Le préfet de police, ennemi du duc d’Otrante, s’inclina sans répondre; il n’approuvait ni ne contestait la qualification donnée par l’Empereur à son chef.

Napoléon, reprenant sa promenade, s’adressa alors à Cambacérès:

—Oui, c’est un misérable! un grand misérable!... mais qu’il ne compte pas faire de moi ce qu’il a fait de son Dieu, de sa Convention et de son Directoire qu’il a tour à tour bassement trahis et vendus. J’ai la vue plus longue que Barras, et avec moi, ça ne sera pas si facile!... Qu’il se tienne donc pour averti... Mais il a des notes, des instructions de moi et j’entends qu’il me les rende...

Puis revenant à Dubois:

—Je sais, dit-il, que vous êtes ennemis Fouché et vous... je vous ai malgré cela choisi pour aller auprès de cet homme remplir une importante mission... importante surtout pour lui, car il y va de sa tête!...

—Sire, dit Dubois, que Votre Majesté daigne me dispenser de l’honneur qu’elle veut me faire... Elle-même vient de le dire... le duc d’Otrante est mon ennemi... il croira que je vais chez lui pour le braver...

—Silence! reprit l’Empereur. Vous allez auprès de lui pour remplir une mission d’Etat que seul vous pouvez mener à bien... Ecoutez bien, Fouché a reçu de moi, pendant son ministère, beaucoup de notes, des lettres confidentielles: je veux les ravoir...

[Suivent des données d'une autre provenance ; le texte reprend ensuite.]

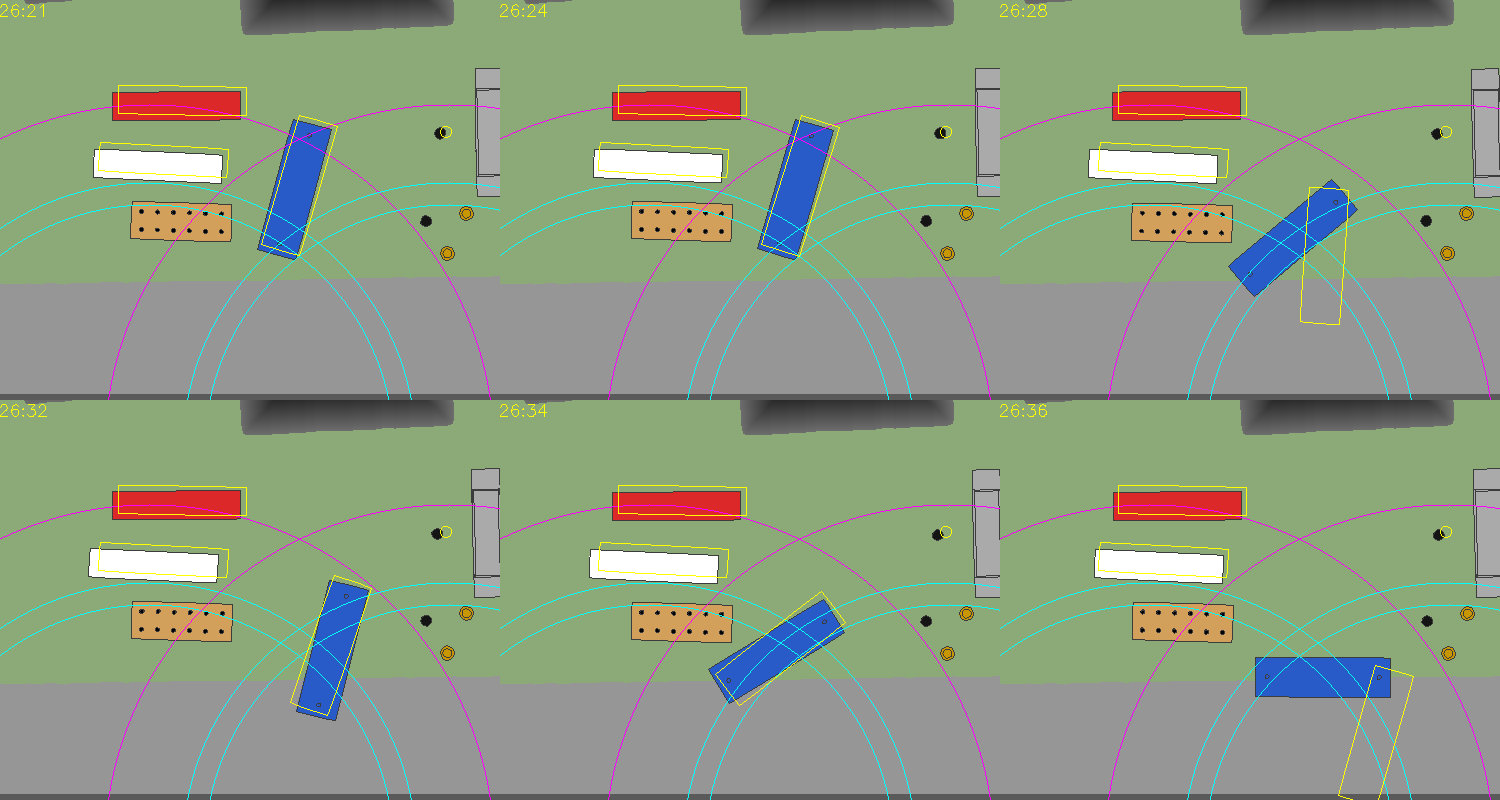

—Votre Majesté ne les lui a pas redemandées?

—Si fait... à plusieurs reprises... Savez-vous ce qu’il a répondu: qu’il les avait brûlés, ces papiers!... Lui, Fouché, brûler mes papiers, des papiers écrits de ma main, allons donc!...

—Sire, j’exécuterai vos ordres... je redemanderai ces notes...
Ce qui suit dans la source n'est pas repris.